Regular readers will remember Philippe Lemoine from my interview with him back in August. For those who missed it: Lemoine is a PhD candidate in philosophy at Cornell with a background in computer science. During the pandemic, he’s written several interesting articles, including a particularly good one titled ‘The Case Against Lockdowns’.
Lemoine’s latest article is a zinger. It begins with the puzzle of why the effective reproduction number often fluctuates wildly in the absence of changes in aggregate behaviour. Or put another way: why do infections sometimes start falling, or start rising, for no apparent reason?
I actually noted this puzzle myself in article back in March (which Lemoine kindly cites). Specifically, I noted that case numbers in South Dakota began falling rapidly in mid November, despite almost no government restrictions and little change in people’s overall mobility.
There are at least two existing explanations for this phenomenon. The first is seasonality: the effective reproduction number may partly depend on variables like temperature, humidity and UV light. Yet as Lemoine points out, there are many examples where case numbers changed suddenly that seasonality can’t explain (like South Dakota).
The second is viral evolution: the effective reproduction number may suddenly rise when a new, more-transmissible variant emerges (such as Delta or Omicron). Once again, however, case numbers have undergone dramatic changes in the absence of new variants. And while viral evolution can explain the rises, it has harder time explaining the falls.
Lemoine’s explanation is different: population structure. Traditional epidemiological models, he notes, assume the population is ‘quasi-homogenous’. This means that your chance of infecting someone of the same age who lives next door is the same as your chance of infecting someone of the same age who lives on the other side of the country.

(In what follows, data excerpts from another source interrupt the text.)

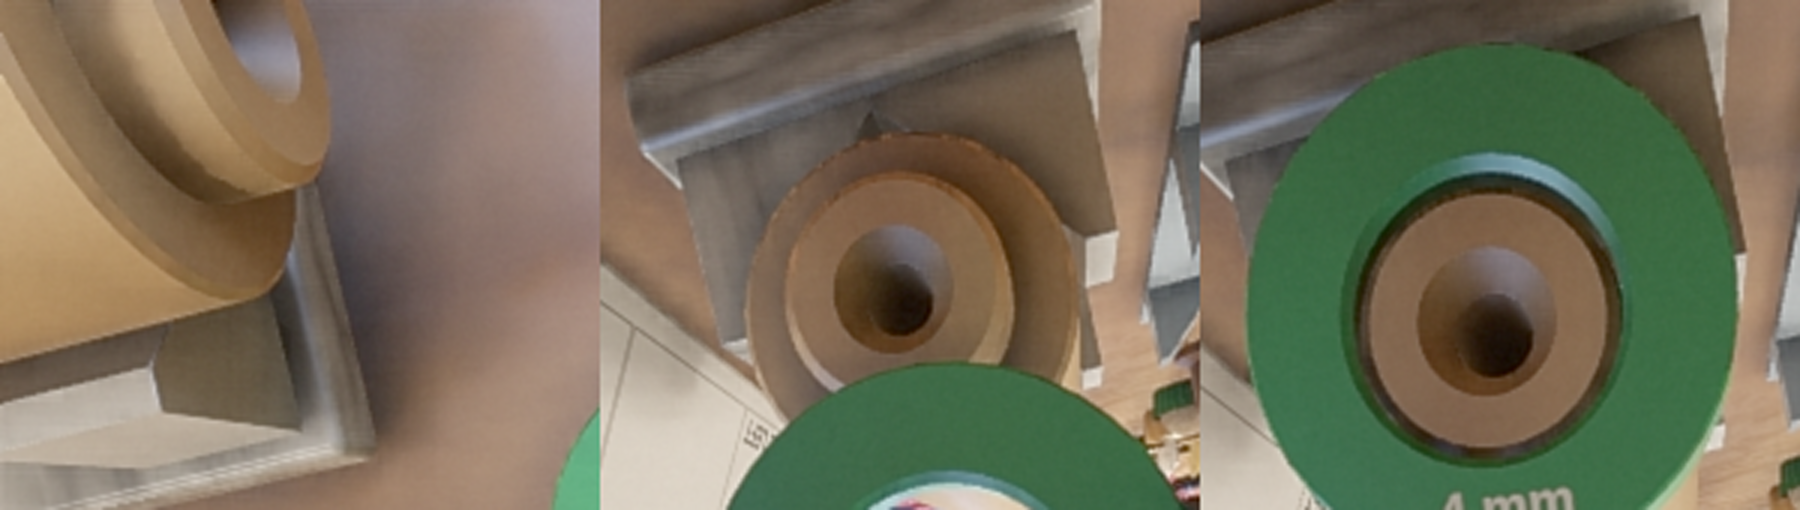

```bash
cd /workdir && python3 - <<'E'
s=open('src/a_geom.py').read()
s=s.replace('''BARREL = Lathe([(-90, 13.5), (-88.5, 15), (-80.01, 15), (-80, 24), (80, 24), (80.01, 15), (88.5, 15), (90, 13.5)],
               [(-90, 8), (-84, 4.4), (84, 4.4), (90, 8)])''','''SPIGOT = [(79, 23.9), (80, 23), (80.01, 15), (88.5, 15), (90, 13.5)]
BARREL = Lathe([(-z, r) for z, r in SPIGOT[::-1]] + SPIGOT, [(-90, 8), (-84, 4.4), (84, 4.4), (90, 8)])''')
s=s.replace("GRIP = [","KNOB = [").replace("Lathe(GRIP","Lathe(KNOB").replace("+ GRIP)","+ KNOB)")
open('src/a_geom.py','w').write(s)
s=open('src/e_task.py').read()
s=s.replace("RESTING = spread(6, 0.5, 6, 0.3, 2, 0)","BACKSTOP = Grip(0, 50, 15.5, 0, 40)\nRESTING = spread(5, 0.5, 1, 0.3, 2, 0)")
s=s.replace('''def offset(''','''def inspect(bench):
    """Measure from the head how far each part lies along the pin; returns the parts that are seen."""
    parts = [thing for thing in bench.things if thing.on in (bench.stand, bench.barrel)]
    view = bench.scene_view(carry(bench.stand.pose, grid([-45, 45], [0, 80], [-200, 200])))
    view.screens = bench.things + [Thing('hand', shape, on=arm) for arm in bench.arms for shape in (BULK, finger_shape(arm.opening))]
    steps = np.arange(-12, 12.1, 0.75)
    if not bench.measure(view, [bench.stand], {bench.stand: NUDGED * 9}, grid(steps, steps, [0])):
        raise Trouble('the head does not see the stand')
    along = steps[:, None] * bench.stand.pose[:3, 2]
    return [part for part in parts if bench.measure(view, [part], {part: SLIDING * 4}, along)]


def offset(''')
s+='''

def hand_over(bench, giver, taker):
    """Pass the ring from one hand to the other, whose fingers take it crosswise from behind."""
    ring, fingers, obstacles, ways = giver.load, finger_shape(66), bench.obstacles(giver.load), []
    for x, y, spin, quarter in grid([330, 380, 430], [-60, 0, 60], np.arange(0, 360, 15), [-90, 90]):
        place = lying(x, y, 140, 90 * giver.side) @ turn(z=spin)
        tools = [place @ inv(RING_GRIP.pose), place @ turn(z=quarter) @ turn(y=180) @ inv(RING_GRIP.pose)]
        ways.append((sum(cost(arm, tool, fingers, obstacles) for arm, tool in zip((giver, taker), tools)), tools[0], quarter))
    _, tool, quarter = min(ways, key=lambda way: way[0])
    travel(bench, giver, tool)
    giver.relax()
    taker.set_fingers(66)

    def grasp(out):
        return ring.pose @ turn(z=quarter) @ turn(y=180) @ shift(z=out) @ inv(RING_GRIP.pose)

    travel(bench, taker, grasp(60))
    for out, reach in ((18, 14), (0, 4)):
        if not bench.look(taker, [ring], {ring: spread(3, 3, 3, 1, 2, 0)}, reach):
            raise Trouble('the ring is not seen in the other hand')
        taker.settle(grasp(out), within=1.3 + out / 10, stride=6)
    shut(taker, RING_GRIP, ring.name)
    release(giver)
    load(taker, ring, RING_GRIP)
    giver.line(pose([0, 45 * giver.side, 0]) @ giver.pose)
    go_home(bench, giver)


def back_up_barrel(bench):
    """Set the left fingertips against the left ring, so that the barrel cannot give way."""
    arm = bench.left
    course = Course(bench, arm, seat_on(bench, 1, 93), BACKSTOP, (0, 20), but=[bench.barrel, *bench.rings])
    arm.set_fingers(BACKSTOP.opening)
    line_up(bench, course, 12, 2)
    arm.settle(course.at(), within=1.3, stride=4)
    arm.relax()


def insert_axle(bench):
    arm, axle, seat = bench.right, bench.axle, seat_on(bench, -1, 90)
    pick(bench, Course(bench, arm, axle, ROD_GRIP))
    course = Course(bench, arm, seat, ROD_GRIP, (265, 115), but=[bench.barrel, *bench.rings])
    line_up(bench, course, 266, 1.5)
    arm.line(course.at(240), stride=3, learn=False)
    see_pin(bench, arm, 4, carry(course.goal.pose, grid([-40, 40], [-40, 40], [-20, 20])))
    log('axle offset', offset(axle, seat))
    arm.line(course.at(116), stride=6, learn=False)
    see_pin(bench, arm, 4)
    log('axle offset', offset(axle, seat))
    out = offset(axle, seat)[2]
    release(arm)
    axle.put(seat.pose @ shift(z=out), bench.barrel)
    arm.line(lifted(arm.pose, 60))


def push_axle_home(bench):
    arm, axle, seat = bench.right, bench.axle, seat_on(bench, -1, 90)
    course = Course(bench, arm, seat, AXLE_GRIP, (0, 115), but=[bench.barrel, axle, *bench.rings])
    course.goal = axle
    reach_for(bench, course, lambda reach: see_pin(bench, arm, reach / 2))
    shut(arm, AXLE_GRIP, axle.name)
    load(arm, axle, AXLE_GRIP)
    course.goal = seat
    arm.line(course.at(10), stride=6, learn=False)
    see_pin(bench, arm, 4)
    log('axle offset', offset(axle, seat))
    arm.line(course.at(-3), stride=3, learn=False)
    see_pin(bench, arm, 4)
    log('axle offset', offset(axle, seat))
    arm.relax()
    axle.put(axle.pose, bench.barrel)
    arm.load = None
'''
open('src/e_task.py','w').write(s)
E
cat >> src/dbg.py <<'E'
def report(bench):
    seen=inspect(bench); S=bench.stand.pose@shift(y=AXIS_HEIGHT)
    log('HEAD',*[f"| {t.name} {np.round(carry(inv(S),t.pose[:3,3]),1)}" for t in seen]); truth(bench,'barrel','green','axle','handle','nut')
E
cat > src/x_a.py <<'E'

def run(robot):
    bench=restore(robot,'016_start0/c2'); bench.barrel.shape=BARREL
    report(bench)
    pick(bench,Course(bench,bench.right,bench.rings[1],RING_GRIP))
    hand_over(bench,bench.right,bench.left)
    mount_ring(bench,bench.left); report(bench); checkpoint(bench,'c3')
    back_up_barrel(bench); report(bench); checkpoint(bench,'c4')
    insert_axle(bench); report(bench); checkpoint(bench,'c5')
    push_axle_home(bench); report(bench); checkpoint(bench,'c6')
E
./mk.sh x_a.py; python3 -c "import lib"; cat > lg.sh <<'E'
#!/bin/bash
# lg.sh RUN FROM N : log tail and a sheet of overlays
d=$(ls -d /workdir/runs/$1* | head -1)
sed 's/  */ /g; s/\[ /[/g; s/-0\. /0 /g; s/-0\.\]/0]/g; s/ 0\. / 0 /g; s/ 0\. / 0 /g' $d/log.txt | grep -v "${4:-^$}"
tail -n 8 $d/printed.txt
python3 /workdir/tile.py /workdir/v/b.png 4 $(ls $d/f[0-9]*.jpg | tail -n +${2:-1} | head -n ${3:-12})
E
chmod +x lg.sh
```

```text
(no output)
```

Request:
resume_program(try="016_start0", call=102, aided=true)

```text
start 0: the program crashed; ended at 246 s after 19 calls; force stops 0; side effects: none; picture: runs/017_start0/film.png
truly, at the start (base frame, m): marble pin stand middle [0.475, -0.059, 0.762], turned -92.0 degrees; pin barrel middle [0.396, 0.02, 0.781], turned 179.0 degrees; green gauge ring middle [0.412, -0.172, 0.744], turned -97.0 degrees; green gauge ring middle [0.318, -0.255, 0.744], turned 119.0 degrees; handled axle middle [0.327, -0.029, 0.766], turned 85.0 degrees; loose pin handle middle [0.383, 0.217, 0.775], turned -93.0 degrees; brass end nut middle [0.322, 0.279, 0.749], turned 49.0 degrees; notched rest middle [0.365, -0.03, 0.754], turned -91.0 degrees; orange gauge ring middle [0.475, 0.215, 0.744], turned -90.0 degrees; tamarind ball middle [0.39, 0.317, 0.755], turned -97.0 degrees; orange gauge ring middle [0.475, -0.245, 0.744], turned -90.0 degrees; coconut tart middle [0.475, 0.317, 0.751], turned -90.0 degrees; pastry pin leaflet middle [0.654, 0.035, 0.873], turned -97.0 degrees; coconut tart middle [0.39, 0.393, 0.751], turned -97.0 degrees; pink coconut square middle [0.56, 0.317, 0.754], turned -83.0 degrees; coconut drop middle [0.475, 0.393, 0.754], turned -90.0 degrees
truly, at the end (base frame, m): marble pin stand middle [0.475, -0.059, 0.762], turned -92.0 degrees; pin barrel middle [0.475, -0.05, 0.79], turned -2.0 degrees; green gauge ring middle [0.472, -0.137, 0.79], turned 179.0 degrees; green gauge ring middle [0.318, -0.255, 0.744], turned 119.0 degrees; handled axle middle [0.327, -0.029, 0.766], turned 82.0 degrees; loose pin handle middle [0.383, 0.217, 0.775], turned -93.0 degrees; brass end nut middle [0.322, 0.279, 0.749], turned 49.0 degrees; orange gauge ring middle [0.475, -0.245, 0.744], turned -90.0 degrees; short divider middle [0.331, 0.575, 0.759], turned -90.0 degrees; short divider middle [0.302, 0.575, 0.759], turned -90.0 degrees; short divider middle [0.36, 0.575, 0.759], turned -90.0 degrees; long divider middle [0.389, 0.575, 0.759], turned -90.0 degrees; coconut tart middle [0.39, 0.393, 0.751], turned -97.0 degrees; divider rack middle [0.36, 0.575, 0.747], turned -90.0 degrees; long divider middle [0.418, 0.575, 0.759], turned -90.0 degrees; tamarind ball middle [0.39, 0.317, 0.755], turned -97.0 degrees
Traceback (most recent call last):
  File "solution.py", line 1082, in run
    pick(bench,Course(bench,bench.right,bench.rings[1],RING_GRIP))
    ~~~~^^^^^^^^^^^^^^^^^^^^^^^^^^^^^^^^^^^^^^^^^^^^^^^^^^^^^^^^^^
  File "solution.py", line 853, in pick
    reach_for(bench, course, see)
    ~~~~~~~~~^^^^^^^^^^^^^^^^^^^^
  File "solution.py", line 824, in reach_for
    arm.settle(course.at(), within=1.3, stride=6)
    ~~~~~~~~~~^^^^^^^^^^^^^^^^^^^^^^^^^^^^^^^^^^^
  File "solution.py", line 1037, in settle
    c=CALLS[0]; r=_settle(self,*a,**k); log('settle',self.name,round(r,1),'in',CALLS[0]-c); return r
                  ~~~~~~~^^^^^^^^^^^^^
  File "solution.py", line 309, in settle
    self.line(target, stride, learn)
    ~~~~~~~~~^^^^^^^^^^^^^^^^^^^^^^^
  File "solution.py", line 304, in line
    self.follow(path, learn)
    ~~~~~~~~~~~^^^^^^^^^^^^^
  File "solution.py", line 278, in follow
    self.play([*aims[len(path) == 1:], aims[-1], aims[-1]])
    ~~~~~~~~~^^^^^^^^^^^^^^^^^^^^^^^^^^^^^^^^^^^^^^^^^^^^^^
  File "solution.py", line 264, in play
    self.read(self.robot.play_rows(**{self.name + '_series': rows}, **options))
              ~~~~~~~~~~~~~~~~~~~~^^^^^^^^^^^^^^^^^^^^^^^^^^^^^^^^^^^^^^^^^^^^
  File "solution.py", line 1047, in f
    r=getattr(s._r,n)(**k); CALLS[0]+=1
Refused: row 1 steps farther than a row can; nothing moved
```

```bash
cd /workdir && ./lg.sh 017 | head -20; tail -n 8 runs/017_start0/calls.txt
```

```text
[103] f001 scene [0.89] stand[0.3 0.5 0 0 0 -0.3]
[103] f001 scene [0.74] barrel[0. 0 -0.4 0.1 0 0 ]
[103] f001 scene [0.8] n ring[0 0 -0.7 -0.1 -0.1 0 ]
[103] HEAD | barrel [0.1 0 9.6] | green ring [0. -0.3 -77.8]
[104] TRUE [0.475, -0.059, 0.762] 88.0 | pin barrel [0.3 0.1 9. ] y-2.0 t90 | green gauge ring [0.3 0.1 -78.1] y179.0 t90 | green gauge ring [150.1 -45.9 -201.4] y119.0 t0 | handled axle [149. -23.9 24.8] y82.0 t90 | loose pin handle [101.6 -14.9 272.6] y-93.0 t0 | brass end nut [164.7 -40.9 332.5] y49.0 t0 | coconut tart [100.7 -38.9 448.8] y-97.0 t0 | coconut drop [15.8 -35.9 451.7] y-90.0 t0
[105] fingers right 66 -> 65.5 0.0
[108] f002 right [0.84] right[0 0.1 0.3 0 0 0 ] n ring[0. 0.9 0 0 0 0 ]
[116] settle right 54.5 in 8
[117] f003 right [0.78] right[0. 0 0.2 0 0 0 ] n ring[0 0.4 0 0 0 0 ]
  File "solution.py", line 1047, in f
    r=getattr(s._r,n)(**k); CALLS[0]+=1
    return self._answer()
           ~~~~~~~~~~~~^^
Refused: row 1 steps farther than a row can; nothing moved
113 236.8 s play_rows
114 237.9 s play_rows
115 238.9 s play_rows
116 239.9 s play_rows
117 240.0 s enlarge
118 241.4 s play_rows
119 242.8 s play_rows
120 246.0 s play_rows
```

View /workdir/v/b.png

Not very realistic, of course, but models have to make simplifying assumptions. How much does this one matter? It matters a lot, Lemoine argues.
Rather than assuming there’s one big quasi-homogenous population, imagine the population is divided into a large number of ‘subnetworks’. These could be based on location, age-group, behaviour or a combination of factors. For example, one subnetwork might be ‘school children and their parents in central London’.
Suppose that transmission occurs frequently within subnetworks but infrequently between them. So when a child within the school subnetwork catches the virus, it quickly spreads to other children and their parents. But what it doesn’t do is quickly spread to those outside the subnetwork.
Lemoine shows using simulations that, if you assume the population is structured in this way, the reproduction number can rise and fall without any changes in seasonality, viral evolution or aggregate behaviour. One of his simulations is show in the chart below.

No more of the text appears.